Hours-long continuous lasing achieved using laser-cooled strontium atoms

Laser-cooled atomic gases, gases of atoms chilled to temperatures around absolute zero using laser technologies, have proved to be versatile physical platforms to study and control quantum phenomena. When these atomic gases interact with light inside an optical cavity (i.e., a structure designed to trap and enhance light), they can give rise to effects that can be leveraged to realize quantum sensing or simulate complex quantum systems.

Using atomic gases loaded in optical cavities, physicists have observed various intriguing effects, including self-organization phase transitions, characterized by the spontaneous arrangement of the gas atoms into ordered patterns, lasing and the preservation of quantum coherence. Generally, however, these effects are only observed for short times, as new atoms need to be reloaded in the cavity for them to be produced again.

Researchers at JILA, a joint research institute of the University of Colorado-Boulder and the National Institute of Standards and Technology, recently demonstrated continuous lasing that lasted hours using laser-cooled strontium-88 (⁸⁸Sr) atoms loaded into a ring (i.e., circular) optical cavity. Their paper, published in Nature Physics, could open new possibilities for the development of ultra-quiet lasers, as well as quantum computers and sensing technologies.

“The original goal of our experiment is to build a continuous superradiant laser, a tool that would allow us to make high precision frequency measurements at short timescales,” Dr. Vera M. Schäfer, first author of the paper, told Phys.org. “This could help us to explore different regimes to search for dark matter and other new physics.”

The long-term objective of researchers Schäfer, Niu, Thompson and their colleagues is to realize exceedingly advanced and ultranarrow frequency linewidth lasers, which could be used to search for dark matter or to develop sophisticated devices, such as atomic clocks. While working towards this goal, however, they uncovered a curious and unexpected effect, which reflects the fact that nature can spontaneously organize itself when energy is pumped into a system.

“We saw laser light coming out of our system when we were just trying to load a very cold gas of atoms between the highly reflective mirrors that form our laser cavity,” explained Prof. James K. Thompson. “To be clear, our laser cavity is like a bell but for light instead of sound. It likes to ring at a specific frequency.

“The atoms were making this ‘bell’ ring and give off light. When we investigated where this light was coming from, we found lots of strange behaviors, chief among them that changing the resonance frequency of the bell barely changed the frequency of the light it was emitting.”

After their unexpected observations, the researchers set out to better understand the underlying physics.

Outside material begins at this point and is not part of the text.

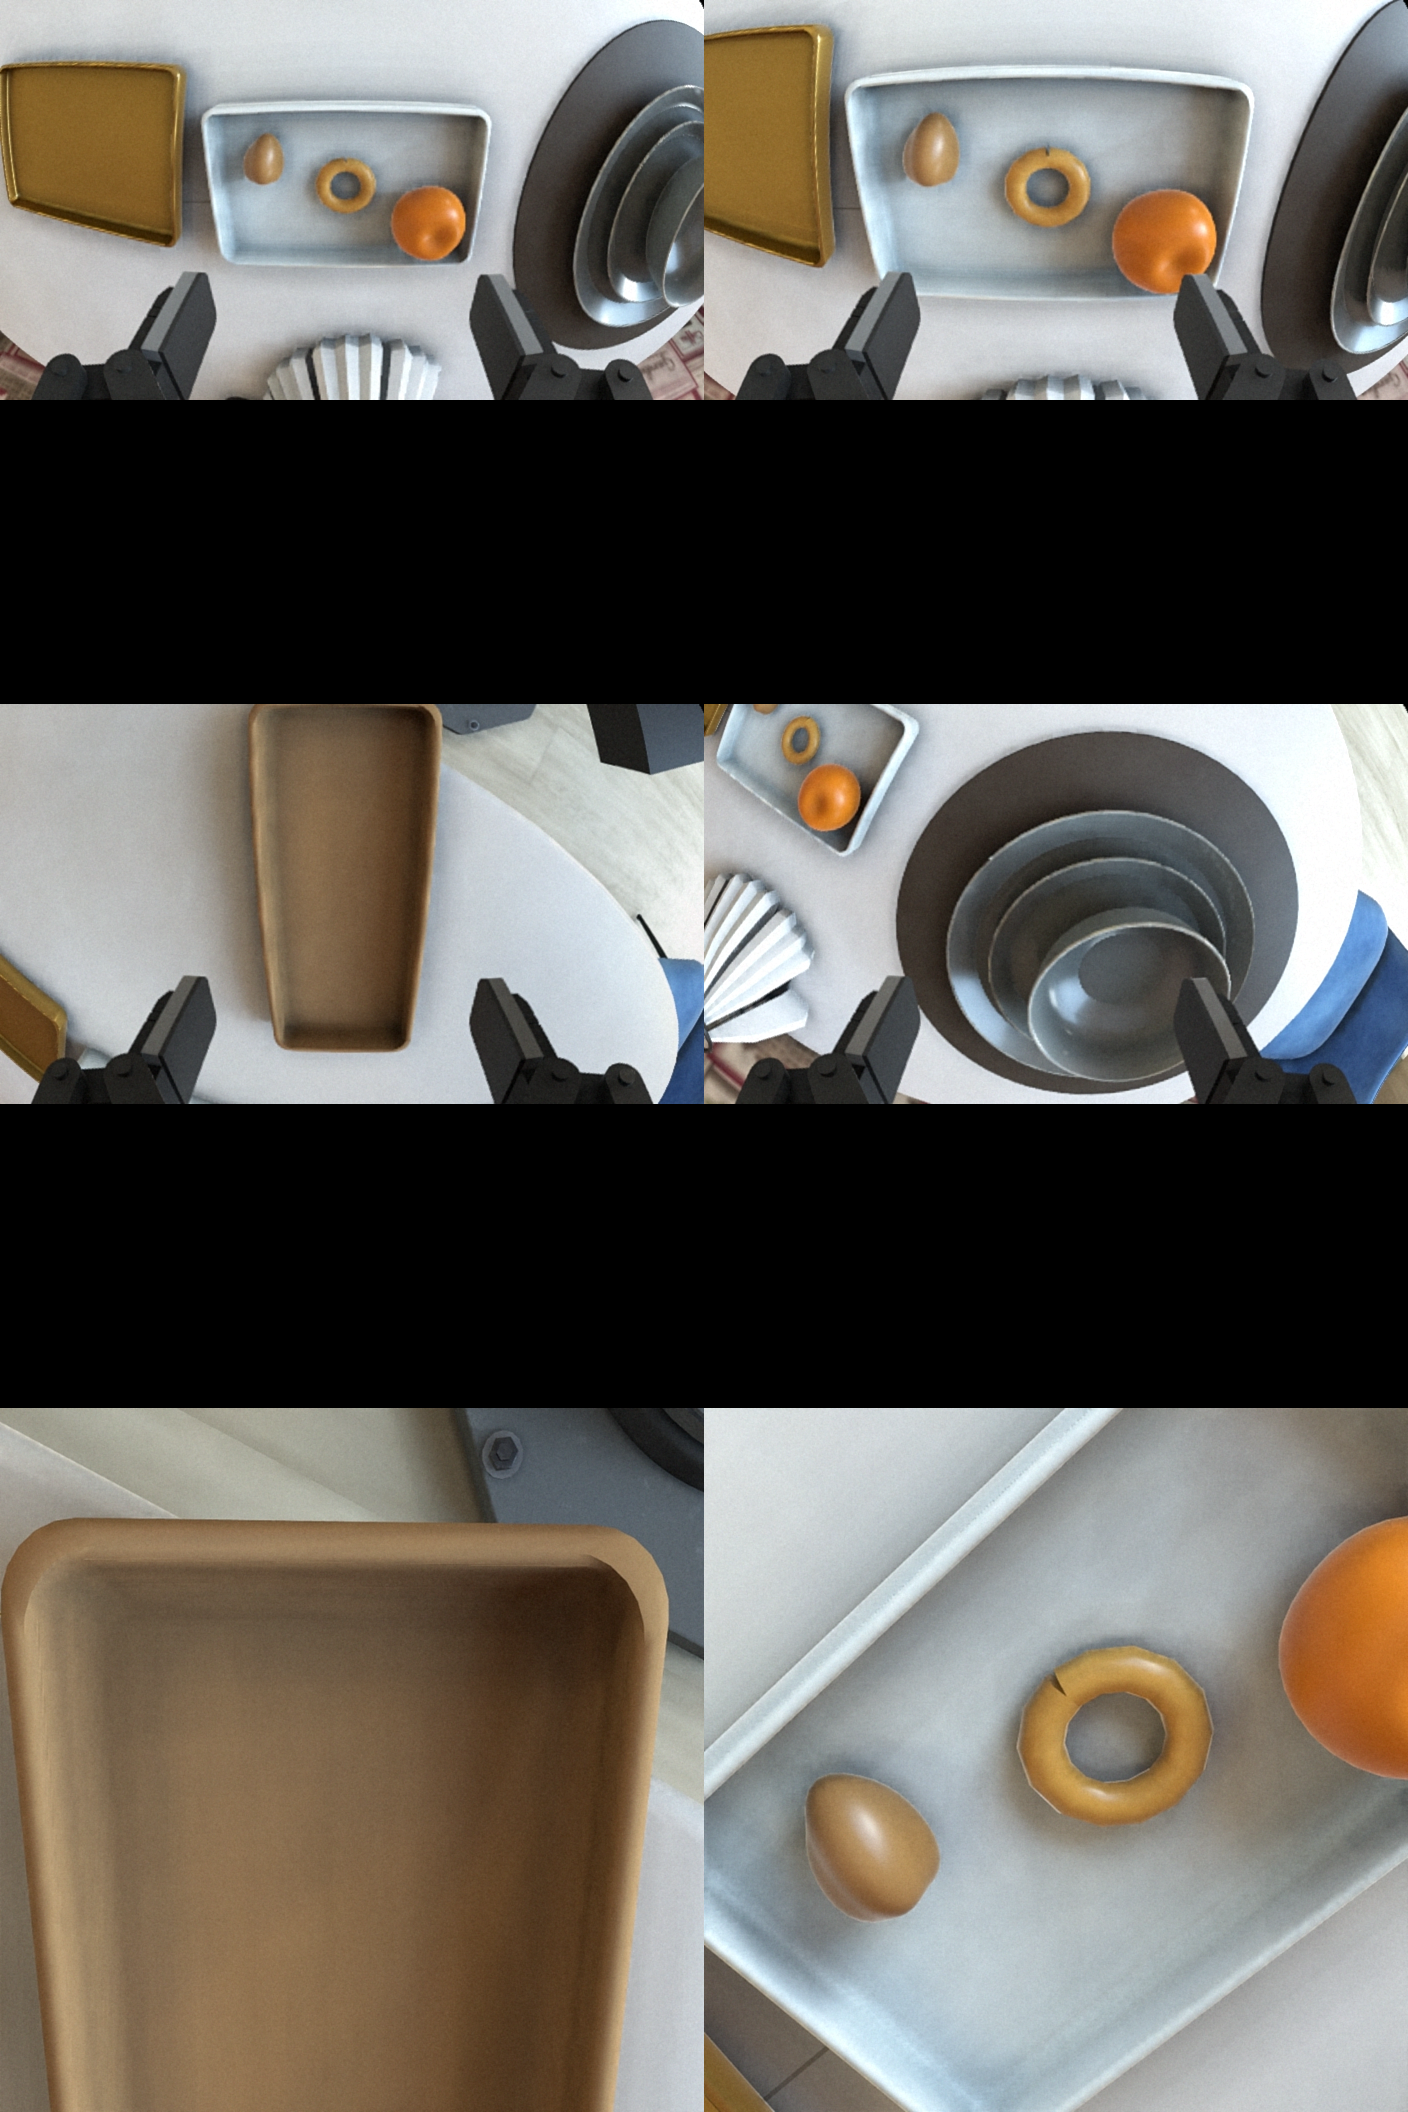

This could, in turn, inform the future development of atomic clocks and gravitational wave detectors.

“To understand this, I have to tell you a story about atomic clocks and gravitational wave detectors,” said Thompson. “It turns out that both atomic clock and gravitational wave detectors rely on building types of optical cavities with very, very, very (did I say very enough?) stable frequencies.

“Yet when one builds these objects, one notices that it looks like these ‘bells’ are wiggling and jiggling around in frequency. Why? Because they are made of real atoms at finite temperatures that undergo the equivalent of random jiggling around called Brownian motion.”

To circumvent this limitation of both atomic clocks and gravitational wave detectors, Thompson and his lab at JILA are trying to build a superradiant laser. The frequency of this laser should not depend on the frequency of the optical cavity but, instead, on a very narrow frequency atomic transition in the atom strontium.

“To build this, we must continuously apply other normal lasers that cool the strontium atoms down to 10 millionths of a degree above absolute zero,” said Thompson.

Senior PhD student Zhijing Niu added, “We have figured out how to laser cool and load our atoms continuously rather than staggered in time like almost all other experiments in our field do (i.e., cool and load some atoms, briefly do some science, throw them away, repeat.).”

Before they even got to leverage the very narrow atomic transition during their experiments, the researchers observed that laser light was coming out of the optical cavity and found that it persisted for hours. This fascinating observation was the key inspiration behind their recent work, as they were keen to understand its underlying reasons.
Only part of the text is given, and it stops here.